Selling the solution to the organisation is another third.
Empowering your team to use the brand is the final third.
Only when all three elements come together does a brand truly succeed.
Failing to deliver on early promise
9. Making the brand the story
There is a critical moment, when the brand first goes live, when it’s first introduced to the world and first impressions are formed. This is the moment when everything can come together or everything can fall apart.
If you make this moment about the rebrand, then you open the door to questions about the money you’ve spent and the time it has taken. If you talk about what you’ve done then you invite people to judge it, to make it about their likes and dislikes.
If on the other hand you talk about the reasons for the rebrand, the forces that led you to it and the changes it will support, then the conversation becomes about the future, spend is seen as investment and the work is judged on how well it serves the need.
10. Assuming the rebrand is finished, it never is.
You’ve worked tirelessly for months, everything has been signed off, the website has gone live and the press release is out. Job done.
Then the questions start, new services, old content, changes in strategy, legacy elements that can’t be changed, a supplier goes under, demand goes higher.
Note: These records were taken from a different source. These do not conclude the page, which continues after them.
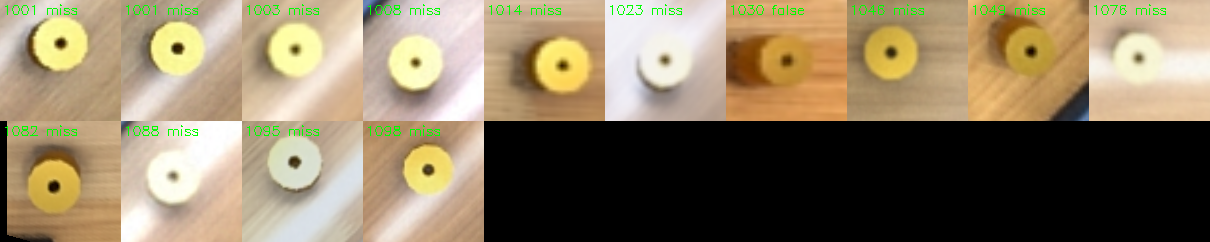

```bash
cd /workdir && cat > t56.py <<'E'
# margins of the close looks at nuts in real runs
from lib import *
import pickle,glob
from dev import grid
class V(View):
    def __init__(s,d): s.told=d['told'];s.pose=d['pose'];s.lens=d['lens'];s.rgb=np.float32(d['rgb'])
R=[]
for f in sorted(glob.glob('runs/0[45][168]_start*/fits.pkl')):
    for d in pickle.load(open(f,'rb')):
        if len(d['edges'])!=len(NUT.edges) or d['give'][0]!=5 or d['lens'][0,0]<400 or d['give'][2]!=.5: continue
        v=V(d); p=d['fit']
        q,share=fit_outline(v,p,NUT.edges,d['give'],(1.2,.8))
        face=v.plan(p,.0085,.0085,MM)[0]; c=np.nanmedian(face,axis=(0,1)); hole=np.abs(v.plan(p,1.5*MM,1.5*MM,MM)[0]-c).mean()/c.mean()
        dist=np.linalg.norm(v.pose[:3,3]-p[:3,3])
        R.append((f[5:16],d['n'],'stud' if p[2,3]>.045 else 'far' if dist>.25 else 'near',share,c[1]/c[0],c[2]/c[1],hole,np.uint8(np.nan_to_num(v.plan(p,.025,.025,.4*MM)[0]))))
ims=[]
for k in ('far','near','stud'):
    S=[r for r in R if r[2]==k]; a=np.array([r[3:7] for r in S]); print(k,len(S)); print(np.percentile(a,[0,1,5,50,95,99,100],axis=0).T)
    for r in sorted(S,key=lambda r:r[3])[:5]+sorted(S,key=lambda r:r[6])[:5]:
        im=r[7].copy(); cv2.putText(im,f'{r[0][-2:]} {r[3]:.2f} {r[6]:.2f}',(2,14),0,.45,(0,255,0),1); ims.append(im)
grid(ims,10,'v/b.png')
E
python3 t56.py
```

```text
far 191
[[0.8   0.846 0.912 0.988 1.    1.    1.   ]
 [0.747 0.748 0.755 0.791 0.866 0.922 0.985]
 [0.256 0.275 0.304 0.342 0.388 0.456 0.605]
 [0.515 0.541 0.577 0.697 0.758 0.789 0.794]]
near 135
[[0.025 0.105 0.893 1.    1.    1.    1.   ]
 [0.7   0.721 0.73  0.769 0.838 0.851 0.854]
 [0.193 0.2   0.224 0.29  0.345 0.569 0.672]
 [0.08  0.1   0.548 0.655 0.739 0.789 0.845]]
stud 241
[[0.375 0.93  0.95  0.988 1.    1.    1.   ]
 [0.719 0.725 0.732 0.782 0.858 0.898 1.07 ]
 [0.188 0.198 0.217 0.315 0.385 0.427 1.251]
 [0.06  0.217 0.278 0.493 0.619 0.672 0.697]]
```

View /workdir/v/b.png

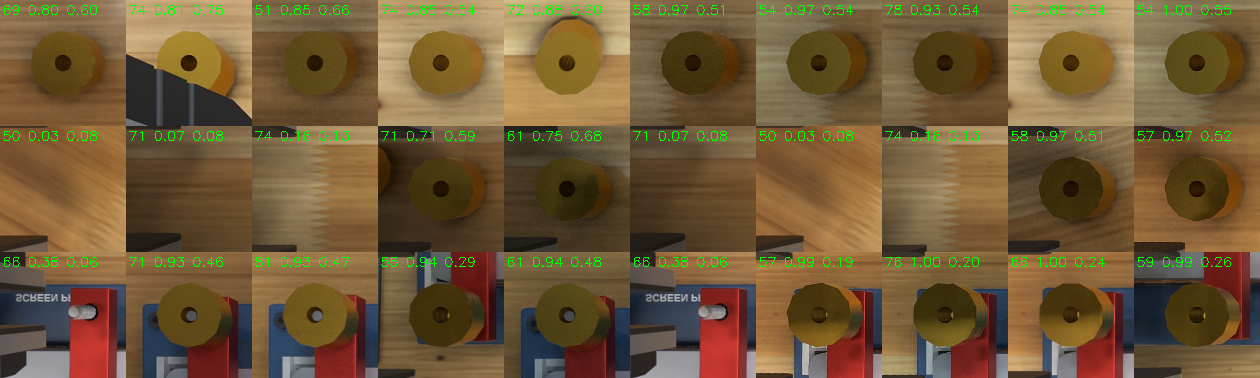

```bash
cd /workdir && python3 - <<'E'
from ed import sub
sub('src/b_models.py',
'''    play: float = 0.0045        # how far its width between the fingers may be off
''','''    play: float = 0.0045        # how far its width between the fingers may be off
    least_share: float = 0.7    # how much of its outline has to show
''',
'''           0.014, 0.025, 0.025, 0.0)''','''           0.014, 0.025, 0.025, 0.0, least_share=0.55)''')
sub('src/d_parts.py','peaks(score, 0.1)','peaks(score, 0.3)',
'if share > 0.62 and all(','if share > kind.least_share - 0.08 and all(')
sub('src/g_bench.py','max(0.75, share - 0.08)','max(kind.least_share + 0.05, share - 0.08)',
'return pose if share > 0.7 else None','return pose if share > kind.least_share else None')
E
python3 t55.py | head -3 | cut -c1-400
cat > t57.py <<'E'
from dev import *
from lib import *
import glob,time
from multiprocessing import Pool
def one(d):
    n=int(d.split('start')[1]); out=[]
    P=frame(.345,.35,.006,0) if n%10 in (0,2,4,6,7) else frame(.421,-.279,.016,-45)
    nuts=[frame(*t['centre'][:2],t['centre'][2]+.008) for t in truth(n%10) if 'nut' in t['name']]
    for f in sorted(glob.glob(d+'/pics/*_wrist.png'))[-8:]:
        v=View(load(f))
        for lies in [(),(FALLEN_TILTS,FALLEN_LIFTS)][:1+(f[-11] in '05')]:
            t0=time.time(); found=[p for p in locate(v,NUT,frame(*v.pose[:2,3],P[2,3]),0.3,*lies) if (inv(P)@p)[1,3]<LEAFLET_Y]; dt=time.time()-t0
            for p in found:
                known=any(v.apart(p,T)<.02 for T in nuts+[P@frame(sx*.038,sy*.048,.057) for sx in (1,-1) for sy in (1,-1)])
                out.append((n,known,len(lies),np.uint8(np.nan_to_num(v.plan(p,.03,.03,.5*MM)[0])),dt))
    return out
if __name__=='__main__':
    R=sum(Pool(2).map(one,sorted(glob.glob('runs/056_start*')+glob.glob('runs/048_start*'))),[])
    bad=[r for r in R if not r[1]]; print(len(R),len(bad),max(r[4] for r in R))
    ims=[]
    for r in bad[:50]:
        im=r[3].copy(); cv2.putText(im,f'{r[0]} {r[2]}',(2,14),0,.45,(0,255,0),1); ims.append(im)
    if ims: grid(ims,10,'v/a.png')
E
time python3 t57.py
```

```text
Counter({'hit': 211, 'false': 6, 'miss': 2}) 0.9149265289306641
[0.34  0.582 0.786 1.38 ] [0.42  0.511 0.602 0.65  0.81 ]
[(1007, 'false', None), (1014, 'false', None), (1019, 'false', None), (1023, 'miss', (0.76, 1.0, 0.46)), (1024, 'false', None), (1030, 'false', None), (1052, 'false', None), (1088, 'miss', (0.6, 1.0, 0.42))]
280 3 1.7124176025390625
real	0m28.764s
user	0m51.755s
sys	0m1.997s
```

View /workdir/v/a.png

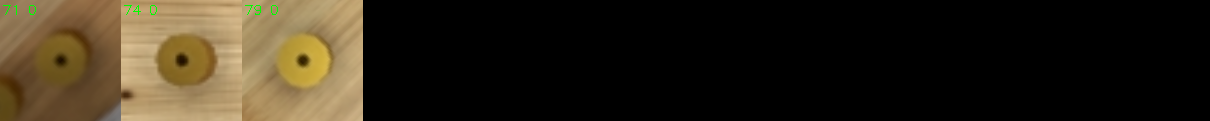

Your organisation isn’t fixed in aspic it lives and breathes in an ever-changing world.
Evolving the brand doesn’t mean you got it wrong it just means that as the world changes you change with it.
Get these things right and you will have developed a brand with the insight, strong strategic core and flexible creative to:
Deliver investment returns that keep on giving
If you invest in the long (and short) brand building game. According to marketing experts Binet and Field, the average ROI for a successful brand project shows results after 18 months, while product/features and benefits orientated content delivers the short-term results that many in the C-Suite demand.
Drive your strategic aims
Strong brands can charge more (10-30% more), the UK’s top 50 brands deliver at least 30% higher shareholder returns.
Withstand volatility
During economic downturns, companies maintaining brand spending maintain higher market share, while those cutting it suffer long-term, expensive recovery efforts.